Estas mujeres enfrentan formas específicas de violencia de género agravadas por el racismo y las barreras institucionales. Las mujeres negras, por ejemplo, no solo sufren violencia machista, sino también racismo sistémico que perpetúa su exclusión. Además, el racismo amplifica las consecuencias de la violencia, dificultando el acceso a la justicia y al apoyo institucional.
Un ejemplo adicional es la violencia vicaria que sufren las mujeres extranjeras, agravada por la falta de redes de apoyo y barreras. Estos casos y realidades exigen una mayor atención y una respuesta específica que reconozca y aborde las intersecciones entre género, raza y origen.
¿Quién debería estar «asustado»?
Estas cifras y casos desmienten cualquier narrativa que sugiera que son los hombres quienes deben estar preocupados. Son las mujeres quienes siguen enfrentándose al riesgo constante de la violencia, y es la sociedad en su conjunto la que debería estar alarmada ante la falta de avances suficientes.

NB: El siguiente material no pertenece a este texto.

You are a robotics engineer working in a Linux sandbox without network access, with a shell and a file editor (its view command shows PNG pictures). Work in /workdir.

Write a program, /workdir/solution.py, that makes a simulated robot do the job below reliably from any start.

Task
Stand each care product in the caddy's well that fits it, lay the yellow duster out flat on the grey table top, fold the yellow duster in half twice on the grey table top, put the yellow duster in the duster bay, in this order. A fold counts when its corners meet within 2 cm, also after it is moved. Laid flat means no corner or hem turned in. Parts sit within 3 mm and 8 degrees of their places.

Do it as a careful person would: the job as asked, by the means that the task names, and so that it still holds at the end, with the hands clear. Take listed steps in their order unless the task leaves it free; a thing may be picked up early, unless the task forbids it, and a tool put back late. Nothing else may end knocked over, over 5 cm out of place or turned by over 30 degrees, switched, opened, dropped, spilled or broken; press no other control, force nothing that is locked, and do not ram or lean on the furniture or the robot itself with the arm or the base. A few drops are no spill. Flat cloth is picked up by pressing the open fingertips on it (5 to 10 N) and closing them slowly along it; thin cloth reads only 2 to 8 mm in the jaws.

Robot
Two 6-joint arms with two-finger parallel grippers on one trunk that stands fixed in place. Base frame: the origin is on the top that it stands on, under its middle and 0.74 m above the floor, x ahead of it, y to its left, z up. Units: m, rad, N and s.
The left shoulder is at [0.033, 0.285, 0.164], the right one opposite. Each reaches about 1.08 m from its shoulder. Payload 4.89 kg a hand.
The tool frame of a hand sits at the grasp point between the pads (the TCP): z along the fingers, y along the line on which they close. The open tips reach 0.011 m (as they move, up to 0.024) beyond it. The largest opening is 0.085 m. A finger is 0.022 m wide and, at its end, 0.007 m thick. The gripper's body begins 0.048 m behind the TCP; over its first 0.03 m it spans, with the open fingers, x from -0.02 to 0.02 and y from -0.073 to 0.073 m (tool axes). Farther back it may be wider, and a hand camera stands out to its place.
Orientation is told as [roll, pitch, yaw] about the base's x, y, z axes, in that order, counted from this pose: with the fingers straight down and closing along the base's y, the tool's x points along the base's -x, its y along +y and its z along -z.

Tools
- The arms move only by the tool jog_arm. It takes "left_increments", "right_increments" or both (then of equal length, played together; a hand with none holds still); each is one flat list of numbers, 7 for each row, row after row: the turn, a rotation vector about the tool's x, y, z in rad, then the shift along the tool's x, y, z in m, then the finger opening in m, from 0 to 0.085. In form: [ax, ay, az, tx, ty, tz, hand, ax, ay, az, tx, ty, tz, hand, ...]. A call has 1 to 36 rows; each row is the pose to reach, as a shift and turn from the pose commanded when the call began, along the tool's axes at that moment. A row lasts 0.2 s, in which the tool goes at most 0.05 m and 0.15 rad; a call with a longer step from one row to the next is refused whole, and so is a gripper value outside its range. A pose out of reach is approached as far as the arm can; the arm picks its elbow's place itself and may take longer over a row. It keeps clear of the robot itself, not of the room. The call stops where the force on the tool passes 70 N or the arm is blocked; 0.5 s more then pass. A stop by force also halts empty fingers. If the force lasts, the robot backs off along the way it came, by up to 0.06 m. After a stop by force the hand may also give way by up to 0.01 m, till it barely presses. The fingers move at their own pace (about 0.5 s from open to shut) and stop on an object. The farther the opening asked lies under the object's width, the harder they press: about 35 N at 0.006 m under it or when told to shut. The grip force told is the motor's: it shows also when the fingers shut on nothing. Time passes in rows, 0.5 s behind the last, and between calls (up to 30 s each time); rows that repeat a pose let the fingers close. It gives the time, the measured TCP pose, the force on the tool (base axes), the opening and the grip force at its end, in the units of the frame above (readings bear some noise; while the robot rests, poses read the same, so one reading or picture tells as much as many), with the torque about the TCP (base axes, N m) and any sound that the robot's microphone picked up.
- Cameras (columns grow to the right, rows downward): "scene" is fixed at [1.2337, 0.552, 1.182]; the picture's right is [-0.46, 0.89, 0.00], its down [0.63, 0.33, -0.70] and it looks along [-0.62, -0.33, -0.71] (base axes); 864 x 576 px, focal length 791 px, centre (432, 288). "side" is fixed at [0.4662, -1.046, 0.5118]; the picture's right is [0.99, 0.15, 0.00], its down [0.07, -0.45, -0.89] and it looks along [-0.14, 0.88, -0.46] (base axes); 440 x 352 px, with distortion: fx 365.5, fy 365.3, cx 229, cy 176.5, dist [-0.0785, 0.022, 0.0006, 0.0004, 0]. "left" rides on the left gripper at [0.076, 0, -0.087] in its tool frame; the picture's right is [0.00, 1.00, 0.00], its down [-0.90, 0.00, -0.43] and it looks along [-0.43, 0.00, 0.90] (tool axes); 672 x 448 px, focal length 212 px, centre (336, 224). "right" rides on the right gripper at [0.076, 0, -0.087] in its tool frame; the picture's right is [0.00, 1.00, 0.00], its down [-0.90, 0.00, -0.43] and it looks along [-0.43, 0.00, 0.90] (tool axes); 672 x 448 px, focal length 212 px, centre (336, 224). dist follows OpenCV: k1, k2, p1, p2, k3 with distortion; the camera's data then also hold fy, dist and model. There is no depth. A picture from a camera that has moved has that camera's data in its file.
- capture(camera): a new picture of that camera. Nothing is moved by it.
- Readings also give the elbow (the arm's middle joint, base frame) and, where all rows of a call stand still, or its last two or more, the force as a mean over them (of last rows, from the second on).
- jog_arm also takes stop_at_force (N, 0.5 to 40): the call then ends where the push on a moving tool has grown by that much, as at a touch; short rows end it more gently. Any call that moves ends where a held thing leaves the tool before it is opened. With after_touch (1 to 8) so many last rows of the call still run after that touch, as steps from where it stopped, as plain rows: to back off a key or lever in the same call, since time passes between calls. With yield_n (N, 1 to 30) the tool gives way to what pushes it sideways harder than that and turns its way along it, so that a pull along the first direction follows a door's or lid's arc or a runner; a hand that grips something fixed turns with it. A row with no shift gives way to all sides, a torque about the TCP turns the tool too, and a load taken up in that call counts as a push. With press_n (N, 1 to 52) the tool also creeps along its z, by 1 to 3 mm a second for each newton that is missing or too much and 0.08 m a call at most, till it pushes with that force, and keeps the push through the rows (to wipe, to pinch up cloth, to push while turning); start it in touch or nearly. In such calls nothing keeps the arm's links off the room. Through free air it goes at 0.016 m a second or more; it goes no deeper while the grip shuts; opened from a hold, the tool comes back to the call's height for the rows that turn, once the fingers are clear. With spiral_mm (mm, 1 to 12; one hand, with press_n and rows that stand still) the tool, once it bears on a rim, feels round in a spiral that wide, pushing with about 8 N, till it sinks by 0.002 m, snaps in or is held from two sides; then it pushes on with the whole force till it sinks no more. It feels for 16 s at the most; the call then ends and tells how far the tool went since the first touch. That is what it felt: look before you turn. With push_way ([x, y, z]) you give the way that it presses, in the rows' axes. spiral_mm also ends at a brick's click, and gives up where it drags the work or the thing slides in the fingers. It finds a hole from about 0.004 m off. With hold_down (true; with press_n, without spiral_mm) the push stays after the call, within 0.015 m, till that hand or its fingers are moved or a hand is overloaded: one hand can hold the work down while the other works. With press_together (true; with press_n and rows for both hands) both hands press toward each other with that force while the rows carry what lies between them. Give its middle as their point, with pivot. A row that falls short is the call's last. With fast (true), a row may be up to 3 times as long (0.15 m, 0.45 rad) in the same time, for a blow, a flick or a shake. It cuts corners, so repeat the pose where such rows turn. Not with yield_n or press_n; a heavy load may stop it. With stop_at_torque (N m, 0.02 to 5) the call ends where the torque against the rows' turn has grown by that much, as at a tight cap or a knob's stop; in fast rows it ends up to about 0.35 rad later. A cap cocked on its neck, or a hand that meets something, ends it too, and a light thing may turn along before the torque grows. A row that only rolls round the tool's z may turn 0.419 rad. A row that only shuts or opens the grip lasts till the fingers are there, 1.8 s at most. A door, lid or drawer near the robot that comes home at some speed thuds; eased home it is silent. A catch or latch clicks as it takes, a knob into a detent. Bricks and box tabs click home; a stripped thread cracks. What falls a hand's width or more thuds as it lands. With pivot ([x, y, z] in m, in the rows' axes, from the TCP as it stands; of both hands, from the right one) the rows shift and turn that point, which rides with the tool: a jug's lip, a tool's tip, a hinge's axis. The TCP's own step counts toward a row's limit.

El papel de los medios no debe ser el de amplificar discursos negacionistas, sino el de informar con rigor, contexto y responsabilidad. En nuestra campaña para el Día Internacional por la Eliminación de la Violencia contra las Mujeres de este año, destacamos cómo los medios pueden contribuir activamente a esta lucha, en línea con lo estipulado por la Ley Integral contra la Violencia de Género. En el hilo de Twitter y el post de Facebook que compartimos, enumeramos acciones concretas que los medios pueden llevar a cabo para cumplir con este rol clave.
Además, es urgente que el enfoque en la violencia de género sea inclusivo, reconociendo las realidades de mujeres migrantes, racializadas y trans, quienes a menudo quedan al margen de las políticas y debates.
20 años después, la Ley Integral contra la Violencia de Género sigue siendo un pilar fundamental, pero no suficiente. Los datos, los casos recientes y las voces de las víctimas son un recordatorio de que la lucha no ha terminado. Frente al negacionismo y la desinformación, es imperativo redoblar esfuerzos para proteger a las mujeres, exigir justicia y construir una sociedad donde no sean ellas quienes vivan aterrorizadas.